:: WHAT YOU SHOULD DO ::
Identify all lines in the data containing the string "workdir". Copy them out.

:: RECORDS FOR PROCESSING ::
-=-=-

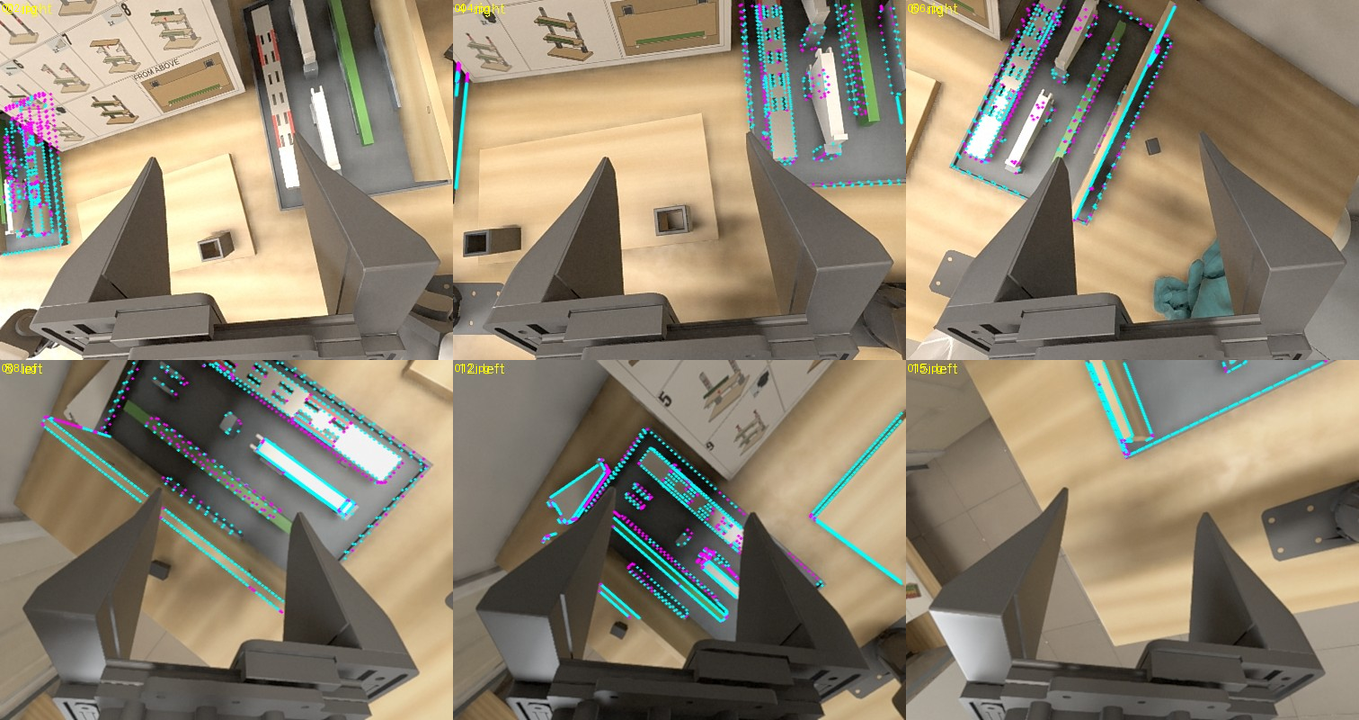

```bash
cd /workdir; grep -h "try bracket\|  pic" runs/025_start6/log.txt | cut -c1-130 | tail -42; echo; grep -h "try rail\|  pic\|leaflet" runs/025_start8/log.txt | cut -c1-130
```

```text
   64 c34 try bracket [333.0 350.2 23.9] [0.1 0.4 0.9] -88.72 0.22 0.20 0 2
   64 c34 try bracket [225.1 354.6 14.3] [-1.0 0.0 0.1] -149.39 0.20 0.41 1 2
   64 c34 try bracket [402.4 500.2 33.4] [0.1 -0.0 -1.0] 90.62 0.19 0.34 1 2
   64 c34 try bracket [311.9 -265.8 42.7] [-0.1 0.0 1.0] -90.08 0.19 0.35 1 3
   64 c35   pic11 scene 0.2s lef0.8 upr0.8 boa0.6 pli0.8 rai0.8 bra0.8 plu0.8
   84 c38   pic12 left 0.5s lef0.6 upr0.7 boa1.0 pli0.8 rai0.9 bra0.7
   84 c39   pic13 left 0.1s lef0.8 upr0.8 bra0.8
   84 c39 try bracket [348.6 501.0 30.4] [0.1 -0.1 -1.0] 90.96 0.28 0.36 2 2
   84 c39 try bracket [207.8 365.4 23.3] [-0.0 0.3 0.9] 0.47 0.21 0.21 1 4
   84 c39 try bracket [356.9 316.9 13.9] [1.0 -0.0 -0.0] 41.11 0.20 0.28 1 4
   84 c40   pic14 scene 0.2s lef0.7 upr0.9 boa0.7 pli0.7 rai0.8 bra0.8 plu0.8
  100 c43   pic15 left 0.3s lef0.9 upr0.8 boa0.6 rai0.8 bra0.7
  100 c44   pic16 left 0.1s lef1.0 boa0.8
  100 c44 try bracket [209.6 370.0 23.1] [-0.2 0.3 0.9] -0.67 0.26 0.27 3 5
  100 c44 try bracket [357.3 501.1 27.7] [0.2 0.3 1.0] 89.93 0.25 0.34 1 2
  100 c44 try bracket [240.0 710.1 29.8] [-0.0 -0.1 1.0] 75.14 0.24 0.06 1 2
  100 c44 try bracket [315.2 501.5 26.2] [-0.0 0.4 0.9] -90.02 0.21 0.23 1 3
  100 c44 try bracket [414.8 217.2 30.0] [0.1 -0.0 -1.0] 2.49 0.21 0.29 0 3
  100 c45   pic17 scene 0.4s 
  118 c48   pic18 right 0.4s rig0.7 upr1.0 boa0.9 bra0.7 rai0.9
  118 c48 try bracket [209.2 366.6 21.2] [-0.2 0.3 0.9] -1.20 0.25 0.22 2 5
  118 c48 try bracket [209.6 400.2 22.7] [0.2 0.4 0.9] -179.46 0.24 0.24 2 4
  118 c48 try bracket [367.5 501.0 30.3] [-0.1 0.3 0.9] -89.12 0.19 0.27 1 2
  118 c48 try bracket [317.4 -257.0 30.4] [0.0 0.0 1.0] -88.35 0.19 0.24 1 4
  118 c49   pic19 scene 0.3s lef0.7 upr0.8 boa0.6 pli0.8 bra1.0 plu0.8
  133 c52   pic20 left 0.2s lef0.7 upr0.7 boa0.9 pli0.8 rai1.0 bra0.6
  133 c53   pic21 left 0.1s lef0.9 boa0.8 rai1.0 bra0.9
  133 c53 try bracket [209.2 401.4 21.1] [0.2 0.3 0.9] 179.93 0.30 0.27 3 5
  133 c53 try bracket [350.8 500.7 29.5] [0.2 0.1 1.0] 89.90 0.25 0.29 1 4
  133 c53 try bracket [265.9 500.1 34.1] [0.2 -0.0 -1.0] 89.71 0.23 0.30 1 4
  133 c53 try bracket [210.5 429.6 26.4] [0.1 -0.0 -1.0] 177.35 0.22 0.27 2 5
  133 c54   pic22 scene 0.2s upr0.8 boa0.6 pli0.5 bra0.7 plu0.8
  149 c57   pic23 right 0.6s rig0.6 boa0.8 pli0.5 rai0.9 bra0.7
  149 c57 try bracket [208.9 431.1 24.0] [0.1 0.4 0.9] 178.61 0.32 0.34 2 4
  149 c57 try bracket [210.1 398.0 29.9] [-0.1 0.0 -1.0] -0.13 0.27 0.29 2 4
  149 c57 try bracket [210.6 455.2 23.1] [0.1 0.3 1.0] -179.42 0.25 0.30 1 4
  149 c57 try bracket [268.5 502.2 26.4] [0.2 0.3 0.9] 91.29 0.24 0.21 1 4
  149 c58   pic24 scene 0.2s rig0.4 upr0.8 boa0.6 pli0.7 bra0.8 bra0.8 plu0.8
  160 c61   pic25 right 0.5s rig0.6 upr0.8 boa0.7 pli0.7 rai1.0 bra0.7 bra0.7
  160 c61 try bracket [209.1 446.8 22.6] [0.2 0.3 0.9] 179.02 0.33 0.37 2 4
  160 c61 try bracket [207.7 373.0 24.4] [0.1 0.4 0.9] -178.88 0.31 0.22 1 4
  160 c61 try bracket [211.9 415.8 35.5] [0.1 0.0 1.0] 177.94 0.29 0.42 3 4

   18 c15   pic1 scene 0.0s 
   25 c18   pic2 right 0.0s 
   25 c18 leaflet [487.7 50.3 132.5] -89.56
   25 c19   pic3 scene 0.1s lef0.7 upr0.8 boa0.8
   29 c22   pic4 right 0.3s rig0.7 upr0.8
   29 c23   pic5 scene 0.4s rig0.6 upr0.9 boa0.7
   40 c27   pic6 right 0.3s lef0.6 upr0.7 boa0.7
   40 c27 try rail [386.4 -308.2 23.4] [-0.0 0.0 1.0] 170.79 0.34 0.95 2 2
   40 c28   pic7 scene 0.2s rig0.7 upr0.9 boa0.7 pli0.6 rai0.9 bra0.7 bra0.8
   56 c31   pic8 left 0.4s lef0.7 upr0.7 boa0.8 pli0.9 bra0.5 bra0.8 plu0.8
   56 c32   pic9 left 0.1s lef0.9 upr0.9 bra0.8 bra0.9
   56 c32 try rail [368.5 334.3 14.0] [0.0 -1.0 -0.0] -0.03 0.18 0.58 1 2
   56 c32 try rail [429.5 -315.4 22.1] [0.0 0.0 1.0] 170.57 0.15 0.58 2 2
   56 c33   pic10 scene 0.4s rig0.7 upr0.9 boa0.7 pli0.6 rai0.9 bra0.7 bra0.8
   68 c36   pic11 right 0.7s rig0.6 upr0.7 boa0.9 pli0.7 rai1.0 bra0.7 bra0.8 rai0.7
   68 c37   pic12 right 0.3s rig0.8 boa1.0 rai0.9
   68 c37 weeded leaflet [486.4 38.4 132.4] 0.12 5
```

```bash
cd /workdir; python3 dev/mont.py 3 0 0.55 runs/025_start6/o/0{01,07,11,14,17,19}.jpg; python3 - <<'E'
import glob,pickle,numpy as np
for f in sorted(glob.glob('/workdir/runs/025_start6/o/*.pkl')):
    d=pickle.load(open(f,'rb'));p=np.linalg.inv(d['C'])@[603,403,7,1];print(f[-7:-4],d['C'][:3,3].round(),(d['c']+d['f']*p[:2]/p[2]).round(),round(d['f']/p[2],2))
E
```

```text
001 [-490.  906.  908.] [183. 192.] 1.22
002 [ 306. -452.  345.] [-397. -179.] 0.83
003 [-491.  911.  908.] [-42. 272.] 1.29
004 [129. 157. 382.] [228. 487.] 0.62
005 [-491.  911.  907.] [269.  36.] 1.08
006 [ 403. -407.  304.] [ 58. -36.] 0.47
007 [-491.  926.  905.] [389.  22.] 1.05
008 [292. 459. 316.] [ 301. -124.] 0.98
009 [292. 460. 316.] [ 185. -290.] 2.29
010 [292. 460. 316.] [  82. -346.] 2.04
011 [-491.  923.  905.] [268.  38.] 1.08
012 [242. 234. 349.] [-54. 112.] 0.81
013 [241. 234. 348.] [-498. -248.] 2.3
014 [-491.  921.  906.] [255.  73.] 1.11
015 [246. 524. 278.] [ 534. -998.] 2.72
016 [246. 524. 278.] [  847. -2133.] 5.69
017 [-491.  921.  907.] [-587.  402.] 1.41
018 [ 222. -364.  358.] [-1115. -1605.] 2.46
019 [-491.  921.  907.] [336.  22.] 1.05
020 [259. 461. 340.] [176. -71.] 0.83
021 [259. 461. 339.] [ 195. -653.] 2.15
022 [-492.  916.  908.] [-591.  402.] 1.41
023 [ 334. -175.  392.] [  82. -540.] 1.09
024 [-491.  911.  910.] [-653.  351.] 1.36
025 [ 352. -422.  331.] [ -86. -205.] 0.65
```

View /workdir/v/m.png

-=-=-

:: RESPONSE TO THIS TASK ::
cd /workdir; grep -h "try bracket\|  pic" runs/025_start6/log.txt | cut -c1-130 | tail -42; echo; grep -h "try rail\|  pic\|leaflet" runs/025_start8/log.txt | cut -c1-130
cd /workdir; python3 dev/mont.py 3 0 0.55 runs/025_start6/o/0{01,07,11,14,17,19}.jpg; python3 - <<'E'
for f in sorted(glob.glob('/workdir/runs/025_start6/o/*.pkl')):
View /workdir/v/m.png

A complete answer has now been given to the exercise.